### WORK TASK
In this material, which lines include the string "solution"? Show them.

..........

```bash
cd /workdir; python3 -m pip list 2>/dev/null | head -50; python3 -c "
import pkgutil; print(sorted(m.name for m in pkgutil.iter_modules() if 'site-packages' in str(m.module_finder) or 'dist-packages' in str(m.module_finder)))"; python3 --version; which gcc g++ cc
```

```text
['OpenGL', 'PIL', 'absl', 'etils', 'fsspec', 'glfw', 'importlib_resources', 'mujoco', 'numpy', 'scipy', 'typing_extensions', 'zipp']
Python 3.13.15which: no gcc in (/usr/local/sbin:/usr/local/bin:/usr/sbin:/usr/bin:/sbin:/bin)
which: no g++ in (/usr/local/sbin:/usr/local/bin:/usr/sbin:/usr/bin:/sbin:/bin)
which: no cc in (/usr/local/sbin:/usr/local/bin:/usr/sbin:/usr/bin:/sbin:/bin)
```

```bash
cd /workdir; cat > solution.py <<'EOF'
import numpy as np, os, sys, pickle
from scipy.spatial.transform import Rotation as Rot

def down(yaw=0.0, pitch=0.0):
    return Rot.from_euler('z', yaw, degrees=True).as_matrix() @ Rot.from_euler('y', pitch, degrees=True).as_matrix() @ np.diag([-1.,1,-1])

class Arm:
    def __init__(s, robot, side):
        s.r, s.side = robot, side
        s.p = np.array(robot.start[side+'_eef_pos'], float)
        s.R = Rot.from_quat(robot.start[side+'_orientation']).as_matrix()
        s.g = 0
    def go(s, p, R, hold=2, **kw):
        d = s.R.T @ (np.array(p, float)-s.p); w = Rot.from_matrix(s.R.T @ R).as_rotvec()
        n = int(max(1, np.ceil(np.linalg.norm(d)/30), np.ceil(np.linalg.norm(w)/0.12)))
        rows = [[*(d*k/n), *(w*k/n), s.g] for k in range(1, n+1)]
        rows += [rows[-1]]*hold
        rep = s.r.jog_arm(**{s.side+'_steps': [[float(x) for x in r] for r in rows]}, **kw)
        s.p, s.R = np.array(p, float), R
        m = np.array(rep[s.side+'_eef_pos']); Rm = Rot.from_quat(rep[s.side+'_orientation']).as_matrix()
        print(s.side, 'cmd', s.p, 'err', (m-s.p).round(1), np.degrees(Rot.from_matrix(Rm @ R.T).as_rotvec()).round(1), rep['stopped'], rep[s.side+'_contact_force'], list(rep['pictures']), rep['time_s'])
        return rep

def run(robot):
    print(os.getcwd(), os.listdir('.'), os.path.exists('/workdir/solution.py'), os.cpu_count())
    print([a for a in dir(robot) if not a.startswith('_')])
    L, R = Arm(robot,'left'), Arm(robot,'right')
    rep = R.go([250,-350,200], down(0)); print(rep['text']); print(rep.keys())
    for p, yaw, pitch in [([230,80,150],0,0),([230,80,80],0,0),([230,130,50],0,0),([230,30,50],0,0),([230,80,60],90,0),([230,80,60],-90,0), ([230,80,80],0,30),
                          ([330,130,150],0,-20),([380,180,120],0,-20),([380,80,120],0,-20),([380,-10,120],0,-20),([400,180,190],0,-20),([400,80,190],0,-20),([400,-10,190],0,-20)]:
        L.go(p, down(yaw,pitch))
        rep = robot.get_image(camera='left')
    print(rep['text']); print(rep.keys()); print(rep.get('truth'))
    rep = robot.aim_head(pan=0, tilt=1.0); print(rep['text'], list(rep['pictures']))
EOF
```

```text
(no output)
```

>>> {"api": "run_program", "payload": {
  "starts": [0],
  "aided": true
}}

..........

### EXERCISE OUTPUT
cd /workdir; cat > solution.py <<'EOF'
    print(os.getcwd(), os.listdir('.'), os.path.exists('/workdir/solution.py'), os.cpu_count())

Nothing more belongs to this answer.